Jean-Paul Cabana

Jean-Paul Cabana sera intronisé au Mémorial de la terre battue

Jean-Paul Cabana, la légende du stock-car, sera intronisé au Mémorial de la terre battue l’été prochain.

« C’est sur la terre que j’ai fait mes débuts, rappele l’illustre résidant de Sainte-Cécile-de-Milton. J’ai justement devant moi une photo datant de 1951, sur le circuit de Shawinigan Falls, alors que je venais de gagner. Ce sont de beaux souvenirs. »

Cabana, on le sait, a remporté 503 victoires en carrière, la majorité sur asphalte.
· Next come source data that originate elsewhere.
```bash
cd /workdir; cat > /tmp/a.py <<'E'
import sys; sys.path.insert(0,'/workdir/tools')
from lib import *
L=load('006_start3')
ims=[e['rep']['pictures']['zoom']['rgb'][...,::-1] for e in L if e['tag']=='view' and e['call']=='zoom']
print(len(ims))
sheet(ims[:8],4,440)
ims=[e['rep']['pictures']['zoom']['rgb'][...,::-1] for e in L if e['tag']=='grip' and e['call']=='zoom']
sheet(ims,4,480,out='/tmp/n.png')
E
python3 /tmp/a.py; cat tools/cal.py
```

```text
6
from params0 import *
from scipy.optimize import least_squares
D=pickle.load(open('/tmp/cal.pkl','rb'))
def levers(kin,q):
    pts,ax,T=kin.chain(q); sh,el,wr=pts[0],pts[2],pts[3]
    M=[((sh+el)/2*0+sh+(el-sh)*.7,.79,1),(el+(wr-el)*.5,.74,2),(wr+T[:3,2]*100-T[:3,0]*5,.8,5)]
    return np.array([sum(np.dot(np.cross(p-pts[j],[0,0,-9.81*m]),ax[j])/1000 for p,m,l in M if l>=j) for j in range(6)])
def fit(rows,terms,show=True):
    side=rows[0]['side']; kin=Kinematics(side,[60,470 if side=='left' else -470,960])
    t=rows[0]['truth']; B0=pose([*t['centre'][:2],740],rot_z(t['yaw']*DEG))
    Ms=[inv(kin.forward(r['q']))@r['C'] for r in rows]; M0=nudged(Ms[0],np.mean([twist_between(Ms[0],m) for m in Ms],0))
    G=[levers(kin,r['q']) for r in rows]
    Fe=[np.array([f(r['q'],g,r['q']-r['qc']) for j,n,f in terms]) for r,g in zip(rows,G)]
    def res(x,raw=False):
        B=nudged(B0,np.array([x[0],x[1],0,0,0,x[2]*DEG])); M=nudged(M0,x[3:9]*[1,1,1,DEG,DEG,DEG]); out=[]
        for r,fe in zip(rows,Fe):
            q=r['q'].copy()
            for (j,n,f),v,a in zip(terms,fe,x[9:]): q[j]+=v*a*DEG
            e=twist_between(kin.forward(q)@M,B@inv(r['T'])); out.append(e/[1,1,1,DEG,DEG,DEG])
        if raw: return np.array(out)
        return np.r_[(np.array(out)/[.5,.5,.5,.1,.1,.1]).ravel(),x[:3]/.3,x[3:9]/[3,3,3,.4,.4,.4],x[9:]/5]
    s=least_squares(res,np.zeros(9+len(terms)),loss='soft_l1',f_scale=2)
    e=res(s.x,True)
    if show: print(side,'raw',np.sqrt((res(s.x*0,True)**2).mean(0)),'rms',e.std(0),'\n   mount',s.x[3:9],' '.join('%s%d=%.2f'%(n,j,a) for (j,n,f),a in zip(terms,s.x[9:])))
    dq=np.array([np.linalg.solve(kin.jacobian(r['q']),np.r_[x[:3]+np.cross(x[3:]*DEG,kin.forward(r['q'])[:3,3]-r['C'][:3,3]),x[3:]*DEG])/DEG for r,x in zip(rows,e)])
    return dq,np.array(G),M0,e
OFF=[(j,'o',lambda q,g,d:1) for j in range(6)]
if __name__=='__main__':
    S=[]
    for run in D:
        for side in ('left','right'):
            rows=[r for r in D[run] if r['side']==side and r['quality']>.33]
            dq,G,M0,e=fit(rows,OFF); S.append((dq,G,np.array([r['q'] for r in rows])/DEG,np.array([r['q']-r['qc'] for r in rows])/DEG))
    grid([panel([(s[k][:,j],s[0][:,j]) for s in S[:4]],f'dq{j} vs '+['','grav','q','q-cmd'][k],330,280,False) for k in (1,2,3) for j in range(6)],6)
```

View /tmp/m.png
Mais il a aussi fait sa marque sur la terre, principalement entre 1952 et 1963, période pendant laquelle il a enlevé quelques championnats.

« Je me souviens d’un après-midi à La Prairie où j’avais remporté sept courses sur neuf, avec deux voitures, reprend-il. Disons que ça avait bien été ! »
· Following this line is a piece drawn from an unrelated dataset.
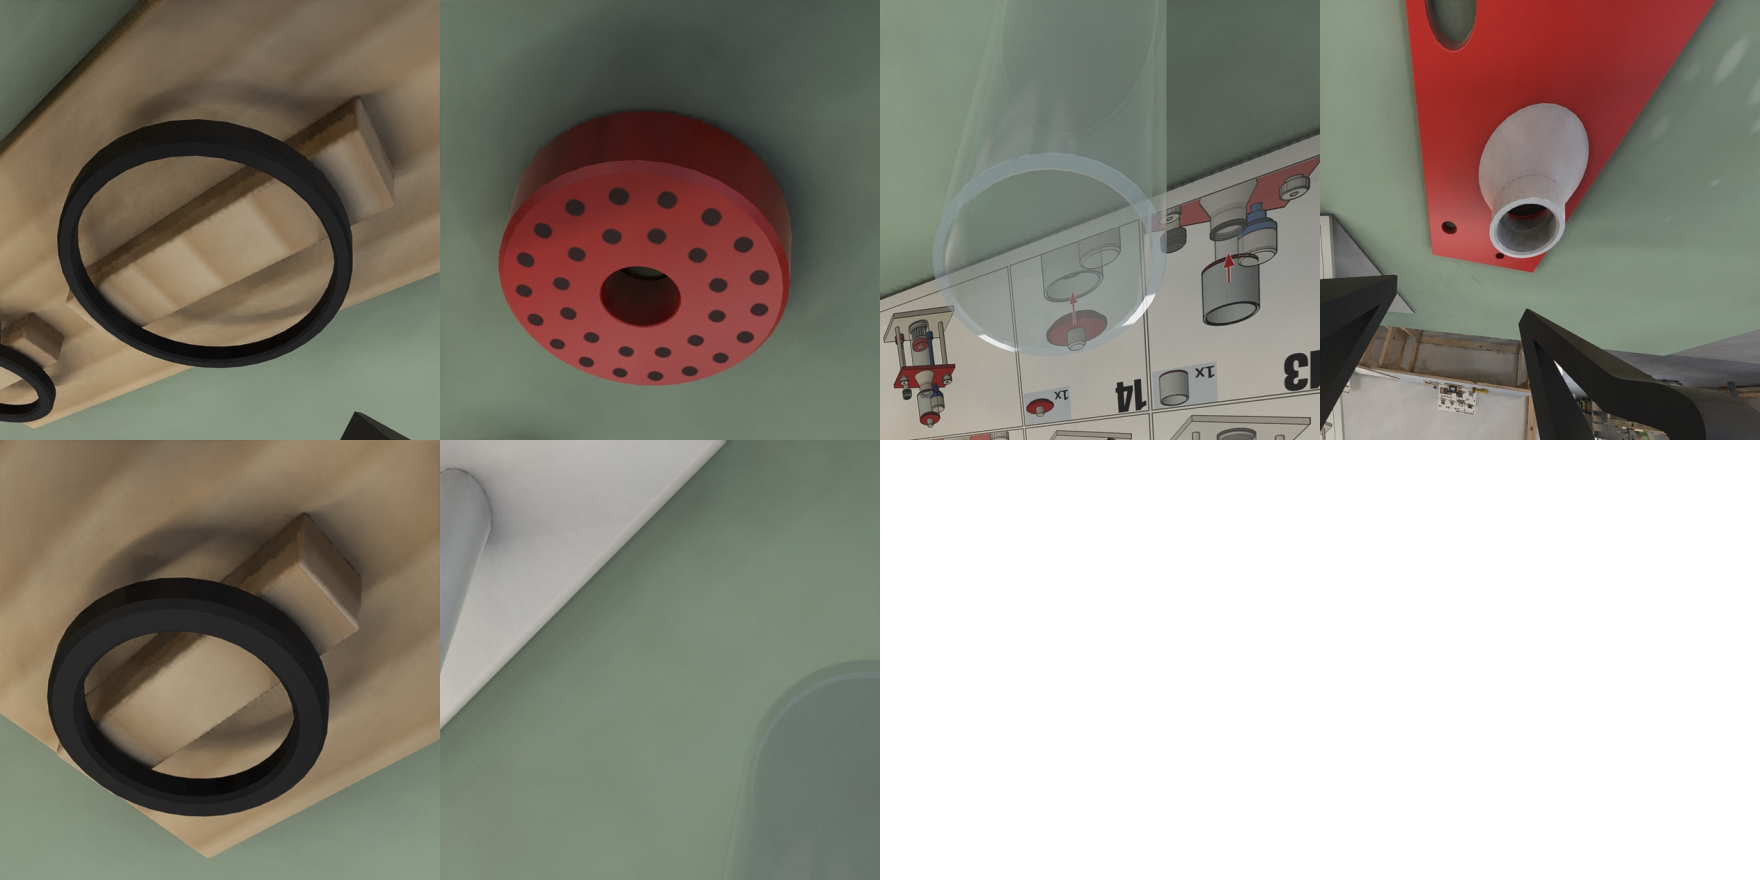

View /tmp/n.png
À 85 ans, Cabana a reçu un honneur et puis un autre au fil des dernières décennies. Mais il avoue que ça lui fait toujours plaisir.

« Quand tu vieillis, tu as toujours peur d’être oublié. Mais des honneurs comme celui-là font en sorte que les gens se souviennent de toi. De l’amour, ça ne se refuse pas ! »

Il y a quelques semaines, il a fraternisé avec Raphaël Lessard, le plus bel espoir du sport automobile au Canada. Un beau moment pour le jeune et pour la légende.

« C’est un bon garçon. Et il avait l’air impressionné quand je lui parlais de mes succès. Le p’tit Lessard, c’est pas n’importe qui ! »

Cabana sera honoré en juillet. Le Mémorial de la terre battue fera aussi place à une autre personnalité, dont l’identité sera dévoilée après les Fêtes, en 2020.

« C’est une belle initiative, le Mémorial. Il faut féliciter les organisateurs de penser à ceux qui ont contribué à bâtir le sport. »

Dave Paryzo et Anthony Marcotte, qui sont au micro de l’Autodrome Granby, sont les fondateurs du Mémorial de la terre battue. Paryzo a aussi écrit la biographie de Cabana, publiée en 2017.

Pour le reste, Jean-Paul Cabana semble garder la forme. Celui qui est toujours actif au sein d’Expérience en piste Cabana et Ranger, à Sanair, se prépare à passer une partie de l’hiver à la chaleur.

« J’attends des résultats d’examens médicaux, mais je n’ai pas trop à me plaindre », laisse-t-il tomber, sourire en coin.